The Chinese Crested Tern (Thalasseus bernsteini) is one of the most endangered seabird species, whose breeding range is restricted to the East China Sea and the Yellow Sea.
Chinese Crested Tern was first discovered in Indonesia in 1861. After that, only a limited number of Chinese Crested Tern specimens were collected in Malaysia, the Philippines, Thailand and China (Shandong and Fujian Province). The last confirmed record was in the Moguan Island and Jiaozhou Bay in Qingdao, Shandong Province in 1937. The species then seemed to disappear for such a long time that many ornithologists believed it was indeed extinct. Sixty-three years later, in 2000, it was rediscovered in the Mazu islands. Due to its rarity and limited knowledge of its behavior, it was given the name, ‘the Bird of Mystery’.
The population of Chinese Crested Tern showed a big fluctuation from year to year due to the unstable condition of the breeding sites, mostly caused by human activities (such as egg poaching, shellfish collecting by fishermen, island exploitation and environmental pollution). In order to protect this critically endangered seabird, research team of Zhejiang Museum of Natural History, leading by Dr. Shuihua Chen and cooperating with Dr. Daniel Roby from the Oregon State University, initiated the tern restoration project using social attraction technique in Jiushan Islands National Nature Reserve, Xiangshan County, Ningbo City in 2013. The technique is based on a typical behavior of terns which usually breed in colony and their nesting behaviors can be easily influenced by peers choice. By placing decoys and using sound playback, the team intended to attract the passing terns to land and breed at chosen sites. This technique was invented in 1970s by American Ornithologist Dr. Steve Kress, has been used in at least 171 different seabird restoration projects conducted in 16 countries/regions in an attempt to conserve and restore population of at least 64 seabird species.
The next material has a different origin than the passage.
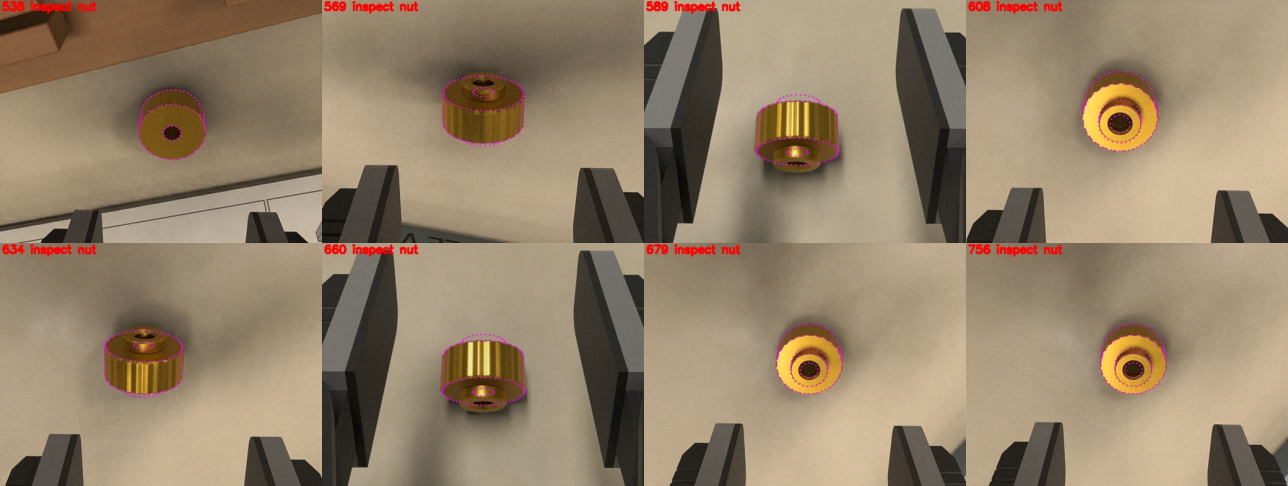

Tiedun Islet (in Jiushan Archipelago, Ningbo, Zhejiang Provicne) was chosen by research team as the tern restoration site in 2013. Nesting ground was well-designed: 400 tern decoys and two solar-powered playback system were deployed before breeding season. The technique quickly paid off: at least 3300 Greater Crested Terns and 19 Chinese Crested Terns were attracted to the site in middle July, and nearly half of them began to breed. Eventually more than 600 Greater Crested Tern chicks and at least 1 Chinese Crested Tern chick successfully fledged in October. The project achieved a big success in the first year. Since 2015, research team conducted the social attraction programs on Jiushan Archipelago and Wuzhishan Archipelago simultaneously and has made continuous success. As a result, the population of Chinese Crested Tern has gradually increased by years. By the end of the breeding season in 2018, the number of Chinese Crested Tern has increased from less than 50 before 2010 to more than 100 individuals.
The major advantage of the application of social attraction technique is to establish a strictly monitored and protected breeding population and to ensure its breeding success. Besides, this technique allows monitors observing terns closely without disturbing them, which is helpful to detect the potential threats to the breeding colony. Higher reproduction rate is expected by eliminating these threats. Moreover, new technique had drowned much public attention and greatly enhanced public conservation awareness of this critically endangered species. In the future, with the populations of both Greater Crested Terns and Chinese Crested Terns apparently increasing, more new breeding colonies could be created using social attraction. By persisting in this approach, a well-protected, closely monitored, and extensive conservation network of tern breeding islands could be developed in the East China Sea, and potentially in the Yellow Sea as well, where the Chinese crested tern was originally described.
This project is the first attempt in China that attracts seabirds to nest on a site chosen by human. It promises to provide much valuable experience for the conservation of breeding seabirds and facilitate seabird restoration throughout China. This success would also provide a new way for wildlife conservation and nature reserve management in China.
The research and results were published online at biological conservation, and is open access and available at: https://doi.org/10.1016/j.biocon.2020.108694.
Prepared by research team from Zhejiang Museum of Natural History
由于受到人为捡蛋、渔民采贝、栖息地丧失、环境污染等因素的影响，中华凤头燕鸥的种群数量波动很大，繁殖地点也不固定。为了保护这一濒临灭绝的鸟类，浙江自然博物院的研究团队在陈水华博士带领下，从2013年开始，与美国俄勒冈州立大学Daniel Roby教授合作，首先在宁波市象山县韭山列岛国家级自然保护区开展人工招引鸟类试验。即采用社群吸引技术，利用燕鸥集群繁殖的习性，通过放置燕鸥假鸟模型、播放燕鸥鸣声，吸引中华凤头燕鸥和大凤头燕鸥到特定的栖息地繁殖。这项技术自20世纪70年代由美国鸟类学家Steve Kress博士发明以来，被广泛应用于海鸟恢复和保护项目，目前至少在16个国家和地区171个不同海鸟恢复项目中应用了这项技术，至少64种海鸟种群得以保护和恢复。